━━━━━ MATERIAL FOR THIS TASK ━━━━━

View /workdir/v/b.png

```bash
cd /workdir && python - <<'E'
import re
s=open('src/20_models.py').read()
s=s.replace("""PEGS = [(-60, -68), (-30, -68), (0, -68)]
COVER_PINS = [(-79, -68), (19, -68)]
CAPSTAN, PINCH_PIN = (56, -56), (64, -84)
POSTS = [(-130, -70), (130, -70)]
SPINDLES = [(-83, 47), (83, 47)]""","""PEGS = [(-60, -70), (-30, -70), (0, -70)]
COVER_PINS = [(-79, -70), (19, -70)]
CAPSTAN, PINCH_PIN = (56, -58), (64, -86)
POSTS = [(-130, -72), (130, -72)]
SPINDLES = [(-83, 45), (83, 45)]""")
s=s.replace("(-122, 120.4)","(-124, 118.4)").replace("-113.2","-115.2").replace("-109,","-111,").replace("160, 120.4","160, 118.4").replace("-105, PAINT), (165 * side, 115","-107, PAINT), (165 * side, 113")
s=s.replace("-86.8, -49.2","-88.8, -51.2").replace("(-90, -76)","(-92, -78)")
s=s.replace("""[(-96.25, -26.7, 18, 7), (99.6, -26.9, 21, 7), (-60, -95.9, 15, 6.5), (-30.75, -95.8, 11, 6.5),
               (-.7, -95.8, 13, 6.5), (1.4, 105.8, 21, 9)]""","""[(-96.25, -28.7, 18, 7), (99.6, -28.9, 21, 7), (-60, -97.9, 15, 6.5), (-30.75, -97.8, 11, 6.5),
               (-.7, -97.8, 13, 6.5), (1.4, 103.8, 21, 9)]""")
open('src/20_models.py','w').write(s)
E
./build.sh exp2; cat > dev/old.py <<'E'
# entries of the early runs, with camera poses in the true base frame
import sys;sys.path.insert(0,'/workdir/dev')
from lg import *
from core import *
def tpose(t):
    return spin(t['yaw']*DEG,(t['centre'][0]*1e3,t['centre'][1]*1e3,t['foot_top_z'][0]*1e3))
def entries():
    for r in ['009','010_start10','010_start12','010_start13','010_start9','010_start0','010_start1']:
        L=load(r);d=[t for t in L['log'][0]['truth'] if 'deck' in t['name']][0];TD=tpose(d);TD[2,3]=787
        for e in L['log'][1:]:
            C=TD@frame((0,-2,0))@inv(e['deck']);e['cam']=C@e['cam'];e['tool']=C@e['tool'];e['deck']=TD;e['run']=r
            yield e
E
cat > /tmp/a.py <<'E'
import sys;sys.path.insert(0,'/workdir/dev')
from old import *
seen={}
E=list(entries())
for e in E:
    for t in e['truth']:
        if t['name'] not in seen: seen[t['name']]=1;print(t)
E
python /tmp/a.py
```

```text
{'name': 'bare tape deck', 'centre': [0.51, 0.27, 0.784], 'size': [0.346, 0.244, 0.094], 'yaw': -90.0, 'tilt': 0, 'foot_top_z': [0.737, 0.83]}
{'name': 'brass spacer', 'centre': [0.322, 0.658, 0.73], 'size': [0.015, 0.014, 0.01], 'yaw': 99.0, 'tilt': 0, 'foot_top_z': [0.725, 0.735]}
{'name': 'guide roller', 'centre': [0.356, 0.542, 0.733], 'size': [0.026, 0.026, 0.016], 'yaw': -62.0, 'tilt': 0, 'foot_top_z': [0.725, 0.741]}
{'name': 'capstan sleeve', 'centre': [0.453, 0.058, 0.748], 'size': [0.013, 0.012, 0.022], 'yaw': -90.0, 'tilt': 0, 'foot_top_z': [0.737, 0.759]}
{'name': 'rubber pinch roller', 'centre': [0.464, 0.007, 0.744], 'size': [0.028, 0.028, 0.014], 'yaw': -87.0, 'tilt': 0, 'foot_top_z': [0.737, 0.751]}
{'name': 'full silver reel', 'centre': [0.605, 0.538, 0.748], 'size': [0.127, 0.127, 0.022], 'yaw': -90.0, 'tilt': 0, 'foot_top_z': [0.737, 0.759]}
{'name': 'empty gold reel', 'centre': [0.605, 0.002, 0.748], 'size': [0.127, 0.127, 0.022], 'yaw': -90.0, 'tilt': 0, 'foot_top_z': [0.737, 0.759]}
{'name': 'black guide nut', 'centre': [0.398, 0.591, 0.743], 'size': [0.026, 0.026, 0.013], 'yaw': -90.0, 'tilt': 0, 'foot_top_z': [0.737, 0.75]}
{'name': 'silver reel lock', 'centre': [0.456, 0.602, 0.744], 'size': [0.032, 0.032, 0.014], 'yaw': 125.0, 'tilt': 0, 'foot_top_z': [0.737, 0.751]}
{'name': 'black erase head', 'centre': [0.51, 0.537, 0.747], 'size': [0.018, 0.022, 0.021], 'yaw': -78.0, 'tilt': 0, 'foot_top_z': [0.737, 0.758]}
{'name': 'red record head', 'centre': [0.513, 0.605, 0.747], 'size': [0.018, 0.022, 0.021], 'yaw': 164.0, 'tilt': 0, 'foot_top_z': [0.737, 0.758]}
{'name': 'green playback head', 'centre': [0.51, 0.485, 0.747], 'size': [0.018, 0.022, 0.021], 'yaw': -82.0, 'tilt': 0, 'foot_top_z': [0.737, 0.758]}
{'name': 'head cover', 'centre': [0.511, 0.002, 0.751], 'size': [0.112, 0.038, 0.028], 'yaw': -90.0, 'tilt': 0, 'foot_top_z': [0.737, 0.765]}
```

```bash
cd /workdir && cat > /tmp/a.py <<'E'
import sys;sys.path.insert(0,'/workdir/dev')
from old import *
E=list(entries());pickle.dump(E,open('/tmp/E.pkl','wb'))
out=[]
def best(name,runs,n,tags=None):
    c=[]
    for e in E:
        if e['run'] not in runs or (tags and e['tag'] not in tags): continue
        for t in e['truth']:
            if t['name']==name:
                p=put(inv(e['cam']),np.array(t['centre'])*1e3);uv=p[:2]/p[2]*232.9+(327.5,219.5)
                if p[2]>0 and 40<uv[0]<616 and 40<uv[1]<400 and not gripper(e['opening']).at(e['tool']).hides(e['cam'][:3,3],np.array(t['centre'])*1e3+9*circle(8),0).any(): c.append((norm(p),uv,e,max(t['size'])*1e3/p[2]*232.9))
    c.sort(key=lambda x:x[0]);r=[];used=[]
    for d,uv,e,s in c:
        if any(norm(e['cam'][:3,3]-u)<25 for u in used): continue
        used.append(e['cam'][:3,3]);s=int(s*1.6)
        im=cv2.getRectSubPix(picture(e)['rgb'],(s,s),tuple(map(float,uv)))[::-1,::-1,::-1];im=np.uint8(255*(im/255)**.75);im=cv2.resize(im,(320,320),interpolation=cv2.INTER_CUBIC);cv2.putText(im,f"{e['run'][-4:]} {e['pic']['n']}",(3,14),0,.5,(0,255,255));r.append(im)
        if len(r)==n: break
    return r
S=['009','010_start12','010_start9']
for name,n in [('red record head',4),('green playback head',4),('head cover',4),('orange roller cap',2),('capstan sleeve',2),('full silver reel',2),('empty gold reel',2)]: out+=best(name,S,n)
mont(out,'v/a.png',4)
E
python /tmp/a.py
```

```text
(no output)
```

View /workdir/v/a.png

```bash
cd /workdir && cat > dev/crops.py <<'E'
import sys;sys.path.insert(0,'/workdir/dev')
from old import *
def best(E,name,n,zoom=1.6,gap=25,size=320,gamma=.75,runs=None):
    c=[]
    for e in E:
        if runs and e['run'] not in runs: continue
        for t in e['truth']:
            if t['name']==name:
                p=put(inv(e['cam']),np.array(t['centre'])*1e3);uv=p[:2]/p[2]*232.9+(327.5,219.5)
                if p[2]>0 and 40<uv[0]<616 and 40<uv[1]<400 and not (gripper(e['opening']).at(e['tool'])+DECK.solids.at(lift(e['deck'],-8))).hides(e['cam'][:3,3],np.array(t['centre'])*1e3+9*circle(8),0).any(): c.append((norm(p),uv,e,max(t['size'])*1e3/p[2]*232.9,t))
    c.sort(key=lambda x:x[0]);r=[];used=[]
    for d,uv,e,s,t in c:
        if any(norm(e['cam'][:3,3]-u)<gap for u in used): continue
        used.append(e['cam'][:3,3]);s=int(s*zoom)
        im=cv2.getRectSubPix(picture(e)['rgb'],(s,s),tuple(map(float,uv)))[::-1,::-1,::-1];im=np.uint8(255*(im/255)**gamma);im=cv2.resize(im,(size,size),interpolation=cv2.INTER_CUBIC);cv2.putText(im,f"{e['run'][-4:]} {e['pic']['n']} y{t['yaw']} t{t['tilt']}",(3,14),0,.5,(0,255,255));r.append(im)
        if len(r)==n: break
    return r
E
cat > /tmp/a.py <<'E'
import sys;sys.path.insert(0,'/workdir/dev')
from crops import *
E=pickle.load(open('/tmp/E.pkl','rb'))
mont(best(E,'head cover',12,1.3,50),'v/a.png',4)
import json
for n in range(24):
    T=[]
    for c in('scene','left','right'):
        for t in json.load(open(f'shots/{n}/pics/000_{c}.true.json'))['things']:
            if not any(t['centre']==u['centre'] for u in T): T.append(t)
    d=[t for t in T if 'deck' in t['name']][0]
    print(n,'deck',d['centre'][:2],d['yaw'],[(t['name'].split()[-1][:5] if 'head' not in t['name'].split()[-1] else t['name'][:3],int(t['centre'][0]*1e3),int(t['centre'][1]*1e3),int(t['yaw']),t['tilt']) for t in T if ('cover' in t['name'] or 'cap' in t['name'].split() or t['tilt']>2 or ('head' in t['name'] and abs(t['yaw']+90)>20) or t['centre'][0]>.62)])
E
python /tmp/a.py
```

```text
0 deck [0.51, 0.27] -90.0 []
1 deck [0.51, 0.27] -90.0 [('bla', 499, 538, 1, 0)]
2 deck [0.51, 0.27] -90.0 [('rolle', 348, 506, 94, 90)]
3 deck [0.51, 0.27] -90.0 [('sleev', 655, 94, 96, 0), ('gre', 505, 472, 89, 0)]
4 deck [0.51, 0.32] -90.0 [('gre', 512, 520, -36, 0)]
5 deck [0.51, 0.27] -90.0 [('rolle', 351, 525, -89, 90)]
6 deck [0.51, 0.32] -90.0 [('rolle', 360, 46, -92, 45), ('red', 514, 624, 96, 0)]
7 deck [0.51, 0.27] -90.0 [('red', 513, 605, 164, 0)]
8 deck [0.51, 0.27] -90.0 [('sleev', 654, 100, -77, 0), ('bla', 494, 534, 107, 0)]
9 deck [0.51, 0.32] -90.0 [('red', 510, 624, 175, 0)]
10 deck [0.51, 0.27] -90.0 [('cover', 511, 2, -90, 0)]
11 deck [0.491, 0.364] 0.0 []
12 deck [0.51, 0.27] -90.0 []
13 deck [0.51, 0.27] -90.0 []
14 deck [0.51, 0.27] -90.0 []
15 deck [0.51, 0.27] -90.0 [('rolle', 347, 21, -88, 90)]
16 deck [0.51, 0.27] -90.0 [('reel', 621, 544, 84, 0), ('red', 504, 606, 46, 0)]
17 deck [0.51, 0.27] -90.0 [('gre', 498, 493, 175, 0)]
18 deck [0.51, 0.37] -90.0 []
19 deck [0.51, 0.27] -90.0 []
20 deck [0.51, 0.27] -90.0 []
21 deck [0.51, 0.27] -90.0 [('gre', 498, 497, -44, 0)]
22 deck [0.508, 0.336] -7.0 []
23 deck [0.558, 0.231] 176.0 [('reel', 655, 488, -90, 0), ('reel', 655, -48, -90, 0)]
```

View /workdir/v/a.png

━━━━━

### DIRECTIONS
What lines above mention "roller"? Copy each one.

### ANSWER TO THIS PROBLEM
{'name': 'guide roller', 'centre': [0.356, 0.542, 0.733], 'size': [0.026, 0.026, 0.016], 'yaw': -62.0, 'tilt': 0, 'foot_top_z': [0.725, 0.741]}
{'name': 'rubber pinch roller', 'centre': [0.464, 0.007, 0.744], 'size': [0.028, 0.028, 0.014], 'yaw': -87.0, 'tilt': 0, 'foot_top_z': [0.737, 0.751]}
for name,n in [('red record head',4),('green playback head',4),('head cover',4),('orange roller cap',2),('capstan sleeve',2),('full silver reel',2),('empty gold reel',2)]: out+=best(name,S,n)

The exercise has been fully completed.